Accrued sanctity. Using my mother’s Shabbat candlesticks and my grandfather’s tallit (prayer shawl) is not only meaningful and emotionally powerful. These material objects convey an accrued holiness because of the prayers and aspirations they have expressed over the decades. This is also true of a newly purchased tallit or pair of candlesticks because they are ritual objects that have been used to express the yearnings of countless millions over the centuries. The same can also be said of the rhythms of the Jewish calendar, liturgical blessings, colloquial expressions, melodies, recipes and texts. The Torah, however we define it, is a sacred heritage. This is the case not because it is God-given, but because it was and is produced by people who have sought to experience the deepest and richest levels of reality.

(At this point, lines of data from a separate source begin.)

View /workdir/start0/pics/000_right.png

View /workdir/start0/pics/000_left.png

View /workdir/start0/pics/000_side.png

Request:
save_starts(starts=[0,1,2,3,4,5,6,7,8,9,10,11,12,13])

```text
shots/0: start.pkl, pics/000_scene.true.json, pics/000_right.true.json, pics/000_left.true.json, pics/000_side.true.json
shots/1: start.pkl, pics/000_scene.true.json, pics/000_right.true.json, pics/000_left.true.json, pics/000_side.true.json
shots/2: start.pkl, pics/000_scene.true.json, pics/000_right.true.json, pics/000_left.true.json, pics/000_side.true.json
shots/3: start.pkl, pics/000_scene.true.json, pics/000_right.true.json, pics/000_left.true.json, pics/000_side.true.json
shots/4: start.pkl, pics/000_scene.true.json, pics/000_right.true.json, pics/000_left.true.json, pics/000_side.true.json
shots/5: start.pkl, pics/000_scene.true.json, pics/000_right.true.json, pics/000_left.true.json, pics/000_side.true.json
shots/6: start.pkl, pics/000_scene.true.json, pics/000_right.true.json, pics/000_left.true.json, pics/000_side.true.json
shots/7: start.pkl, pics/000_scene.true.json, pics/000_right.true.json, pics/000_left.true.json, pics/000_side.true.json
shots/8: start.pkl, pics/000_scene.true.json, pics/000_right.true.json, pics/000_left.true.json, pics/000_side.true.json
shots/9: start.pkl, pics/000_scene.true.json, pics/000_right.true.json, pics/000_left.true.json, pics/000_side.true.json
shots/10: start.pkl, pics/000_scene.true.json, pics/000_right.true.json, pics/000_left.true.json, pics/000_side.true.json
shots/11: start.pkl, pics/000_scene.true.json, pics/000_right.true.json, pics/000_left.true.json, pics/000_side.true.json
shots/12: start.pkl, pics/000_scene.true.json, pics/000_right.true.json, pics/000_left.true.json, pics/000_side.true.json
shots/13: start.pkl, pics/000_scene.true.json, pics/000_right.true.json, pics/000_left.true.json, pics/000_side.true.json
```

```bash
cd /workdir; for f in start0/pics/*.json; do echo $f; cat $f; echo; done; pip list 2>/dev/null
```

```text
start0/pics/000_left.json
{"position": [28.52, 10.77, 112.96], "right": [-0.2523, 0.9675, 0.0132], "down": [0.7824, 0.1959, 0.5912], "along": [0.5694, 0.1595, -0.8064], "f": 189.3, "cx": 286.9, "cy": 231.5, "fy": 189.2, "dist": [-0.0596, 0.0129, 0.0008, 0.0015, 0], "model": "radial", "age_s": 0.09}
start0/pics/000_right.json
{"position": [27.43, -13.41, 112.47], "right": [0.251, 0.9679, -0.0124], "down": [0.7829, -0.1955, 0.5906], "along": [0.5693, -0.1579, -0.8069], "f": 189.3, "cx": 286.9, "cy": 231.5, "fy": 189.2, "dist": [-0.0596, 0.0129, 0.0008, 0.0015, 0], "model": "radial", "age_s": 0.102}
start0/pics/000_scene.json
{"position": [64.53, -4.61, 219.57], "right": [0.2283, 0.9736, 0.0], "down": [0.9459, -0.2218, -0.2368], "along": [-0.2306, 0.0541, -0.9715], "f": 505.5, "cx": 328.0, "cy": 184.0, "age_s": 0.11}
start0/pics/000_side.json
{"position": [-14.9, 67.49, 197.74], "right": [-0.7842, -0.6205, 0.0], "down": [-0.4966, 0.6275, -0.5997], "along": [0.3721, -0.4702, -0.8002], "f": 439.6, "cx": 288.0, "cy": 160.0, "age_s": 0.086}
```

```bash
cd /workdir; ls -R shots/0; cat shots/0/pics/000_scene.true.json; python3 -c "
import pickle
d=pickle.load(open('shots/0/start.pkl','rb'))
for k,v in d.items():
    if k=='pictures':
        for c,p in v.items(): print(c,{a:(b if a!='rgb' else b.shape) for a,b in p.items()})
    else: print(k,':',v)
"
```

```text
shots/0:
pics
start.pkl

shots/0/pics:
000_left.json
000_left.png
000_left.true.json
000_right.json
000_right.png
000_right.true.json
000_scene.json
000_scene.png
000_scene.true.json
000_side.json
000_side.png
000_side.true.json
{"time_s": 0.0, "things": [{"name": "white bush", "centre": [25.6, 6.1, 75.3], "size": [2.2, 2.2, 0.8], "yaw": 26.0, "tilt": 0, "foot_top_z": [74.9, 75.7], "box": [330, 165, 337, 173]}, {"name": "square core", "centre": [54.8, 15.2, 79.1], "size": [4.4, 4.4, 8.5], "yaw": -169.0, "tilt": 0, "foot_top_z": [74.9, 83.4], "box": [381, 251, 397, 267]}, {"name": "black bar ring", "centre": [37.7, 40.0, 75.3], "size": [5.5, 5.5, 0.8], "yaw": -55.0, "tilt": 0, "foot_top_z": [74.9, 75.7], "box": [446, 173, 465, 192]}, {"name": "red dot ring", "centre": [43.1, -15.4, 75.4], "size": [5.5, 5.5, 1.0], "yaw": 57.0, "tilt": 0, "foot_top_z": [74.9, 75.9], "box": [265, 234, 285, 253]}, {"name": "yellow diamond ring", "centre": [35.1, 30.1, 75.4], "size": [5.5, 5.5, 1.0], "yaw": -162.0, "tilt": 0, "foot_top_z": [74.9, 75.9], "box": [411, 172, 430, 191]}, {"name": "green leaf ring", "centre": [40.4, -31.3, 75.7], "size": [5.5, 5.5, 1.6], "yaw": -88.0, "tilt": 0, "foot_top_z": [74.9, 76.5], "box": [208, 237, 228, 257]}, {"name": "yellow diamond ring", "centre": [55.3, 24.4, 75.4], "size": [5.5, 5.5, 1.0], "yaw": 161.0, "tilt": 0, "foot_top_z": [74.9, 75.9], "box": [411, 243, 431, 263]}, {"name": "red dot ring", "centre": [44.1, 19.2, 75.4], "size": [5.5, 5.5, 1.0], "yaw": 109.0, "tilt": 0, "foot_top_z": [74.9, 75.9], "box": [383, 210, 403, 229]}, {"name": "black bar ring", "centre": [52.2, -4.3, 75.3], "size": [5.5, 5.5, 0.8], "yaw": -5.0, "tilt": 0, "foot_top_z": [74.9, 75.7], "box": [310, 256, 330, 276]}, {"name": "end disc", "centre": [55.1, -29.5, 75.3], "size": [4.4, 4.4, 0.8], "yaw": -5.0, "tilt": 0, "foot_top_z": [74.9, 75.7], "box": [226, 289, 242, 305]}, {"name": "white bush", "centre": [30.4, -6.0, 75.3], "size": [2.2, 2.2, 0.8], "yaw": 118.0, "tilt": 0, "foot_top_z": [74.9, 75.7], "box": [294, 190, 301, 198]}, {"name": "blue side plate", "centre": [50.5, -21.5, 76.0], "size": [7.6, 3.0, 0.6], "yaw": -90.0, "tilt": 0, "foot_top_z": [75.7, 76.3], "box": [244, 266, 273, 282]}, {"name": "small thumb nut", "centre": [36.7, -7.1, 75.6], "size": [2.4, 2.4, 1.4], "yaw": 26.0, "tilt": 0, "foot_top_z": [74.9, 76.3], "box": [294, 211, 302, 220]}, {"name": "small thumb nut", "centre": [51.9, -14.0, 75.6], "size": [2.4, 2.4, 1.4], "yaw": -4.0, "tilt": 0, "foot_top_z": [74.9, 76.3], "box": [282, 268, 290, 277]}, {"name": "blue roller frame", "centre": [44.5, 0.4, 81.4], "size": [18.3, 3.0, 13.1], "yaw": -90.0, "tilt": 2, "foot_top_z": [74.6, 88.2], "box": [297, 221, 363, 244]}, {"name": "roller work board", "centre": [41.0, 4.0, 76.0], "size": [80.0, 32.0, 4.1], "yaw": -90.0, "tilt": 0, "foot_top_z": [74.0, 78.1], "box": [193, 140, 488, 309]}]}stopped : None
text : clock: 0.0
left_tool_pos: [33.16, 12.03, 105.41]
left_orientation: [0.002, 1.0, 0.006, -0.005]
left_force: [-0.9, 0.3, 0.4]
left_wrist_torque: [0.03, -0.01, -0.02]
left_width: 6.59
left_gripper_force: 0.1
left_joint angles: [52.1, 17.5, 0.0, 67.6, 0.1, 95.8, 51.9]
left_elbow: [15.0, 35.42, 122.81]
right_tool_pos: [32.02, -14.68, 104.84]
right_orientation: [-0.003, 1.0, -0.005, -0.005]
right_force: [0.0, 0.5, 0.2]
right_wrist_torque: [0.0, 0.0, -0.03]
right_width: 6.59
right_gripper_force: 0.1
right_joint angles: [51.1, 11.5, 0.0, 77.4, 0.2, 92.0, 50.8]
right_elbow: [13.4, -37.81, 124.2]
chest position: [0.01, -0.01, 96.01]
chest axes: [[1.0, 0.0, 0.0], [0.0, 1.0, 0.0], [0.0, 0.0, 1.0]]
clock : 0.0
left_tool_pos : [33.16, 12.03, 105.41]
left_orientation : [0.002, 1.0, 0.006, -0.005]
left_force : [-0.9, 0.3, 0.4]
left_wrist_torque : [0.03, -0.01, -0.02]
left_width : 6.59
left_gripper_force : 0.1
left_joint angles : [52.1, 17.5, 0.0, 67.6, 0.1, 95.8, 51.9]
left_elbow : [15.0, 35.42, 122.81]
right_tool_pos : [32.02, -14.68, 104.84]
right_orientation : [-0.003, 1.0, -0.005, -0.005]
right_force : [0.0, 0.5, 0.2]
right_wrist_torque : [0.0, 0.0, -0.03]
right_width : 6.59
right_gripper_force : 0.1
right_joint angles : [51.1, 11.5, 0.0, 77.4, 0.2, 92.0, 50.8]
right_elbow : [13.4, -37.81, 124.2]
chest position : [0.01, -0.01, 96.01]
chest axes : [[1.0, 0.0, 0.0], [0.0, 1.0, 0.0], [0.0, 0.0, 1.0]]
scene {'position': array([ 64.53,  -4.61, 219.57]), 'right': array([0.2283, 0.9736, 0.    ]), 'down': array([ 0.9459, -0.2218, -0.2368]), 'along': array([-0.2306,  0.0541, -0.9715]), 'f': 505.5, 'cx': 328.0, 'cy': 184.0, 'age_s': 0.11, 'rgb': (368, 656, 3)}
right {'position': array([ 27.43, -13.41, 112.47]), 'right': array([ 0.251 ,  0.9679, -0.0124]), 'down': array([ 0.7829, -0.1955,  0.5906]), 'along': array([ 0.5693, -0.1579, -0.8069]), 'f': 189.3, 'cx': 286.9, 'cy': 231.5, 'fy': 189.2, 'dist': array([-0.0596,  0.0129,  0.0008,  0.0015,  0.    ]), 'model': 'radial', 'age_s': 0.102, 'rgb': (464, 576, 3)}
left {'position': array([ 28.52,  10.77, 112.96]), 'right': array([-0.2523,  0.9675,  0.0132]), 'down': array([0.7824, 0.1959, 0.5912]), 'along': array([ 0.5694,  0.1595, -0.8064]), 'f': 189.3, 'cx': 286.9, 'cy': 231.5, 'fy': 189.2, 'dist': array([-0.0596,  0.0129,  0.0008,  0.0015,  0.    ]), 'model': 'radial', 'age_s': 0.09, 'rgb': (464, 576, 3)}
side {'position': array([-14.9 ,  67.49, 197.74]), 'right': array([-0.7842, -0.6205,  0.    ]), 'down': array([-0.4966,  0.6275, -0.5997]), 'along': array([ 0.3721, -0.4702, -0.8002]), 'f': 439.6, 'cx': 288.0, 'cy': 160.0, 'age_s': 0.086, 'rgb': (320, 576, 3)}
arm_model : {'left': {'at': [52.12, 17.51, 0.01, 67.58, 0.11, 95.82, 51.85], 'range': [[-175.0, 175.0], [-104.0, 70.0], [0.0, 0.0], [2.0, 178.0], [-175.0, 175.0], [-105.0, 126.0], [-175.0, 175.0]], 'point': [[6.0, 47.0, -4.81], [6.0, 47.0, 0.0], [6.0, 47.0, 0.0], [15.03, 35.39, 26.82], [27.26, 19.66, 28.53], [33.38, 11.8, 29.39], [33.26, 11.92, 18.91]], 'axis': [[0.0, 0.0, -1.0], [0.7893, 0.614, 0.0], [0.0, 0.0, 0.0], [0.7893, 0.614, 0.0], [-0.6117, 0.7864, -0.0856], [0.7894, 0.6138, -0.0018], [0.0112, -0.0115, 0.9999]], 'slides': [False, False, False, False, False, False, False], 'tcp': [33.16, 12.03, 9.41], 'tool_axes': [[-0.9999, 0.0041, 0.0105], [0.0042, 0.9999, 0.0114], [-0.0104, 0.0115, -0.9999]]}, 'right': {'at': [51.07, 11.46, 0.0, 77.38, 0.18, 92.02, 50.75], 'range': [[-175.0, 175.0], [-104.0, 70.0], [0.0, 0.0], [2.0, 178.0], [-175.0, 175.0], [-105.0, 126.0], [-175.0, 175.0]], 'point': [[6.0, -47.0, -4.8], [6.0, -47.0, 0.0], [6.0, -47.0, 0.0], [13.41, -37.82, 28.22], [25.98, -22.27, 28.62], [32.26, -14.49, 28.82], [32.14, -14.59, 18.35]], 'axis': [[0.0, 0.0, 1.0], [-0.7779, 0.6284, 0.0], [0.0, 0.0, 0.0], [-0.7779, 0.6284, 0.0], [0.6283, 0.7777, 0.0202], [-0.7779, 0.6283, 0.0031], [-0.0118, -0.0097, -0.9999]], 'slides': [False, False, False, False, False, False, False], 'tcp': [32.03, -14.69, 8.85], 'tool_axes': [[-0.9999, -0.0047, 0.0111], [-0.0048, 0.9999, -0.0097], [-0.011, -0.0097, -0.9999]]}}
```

Limiting autonomy. It is good to belong to a community that expects its members to show up sometimes on Shabbat mornings. I am not compelled by that expectation to show up every week, but I am somehow rendered accountable; I need to think about what I’m doing (or not doing) to celebrate Shabbat this morning. I am grateful to belong to a community that adopts Jewish texts, values and practices as a starting point, rather than to a group of individuals who are starting from scratch. In short, nonhalakhic Jews can enrich their lives by regarding the Torah as a sacred inheritance worth celebrating.

Practice as an instrument of revelation. Studying sacred texts, practicing rituals, and working to effect prophetic values may be activities in which we engage because we believe them to be divinely revealed—or they may be the instruments by means of which we are able to experience what we might call revelatory moments, moments in which we are transported beyond ourselves and connected to a presence that is divine.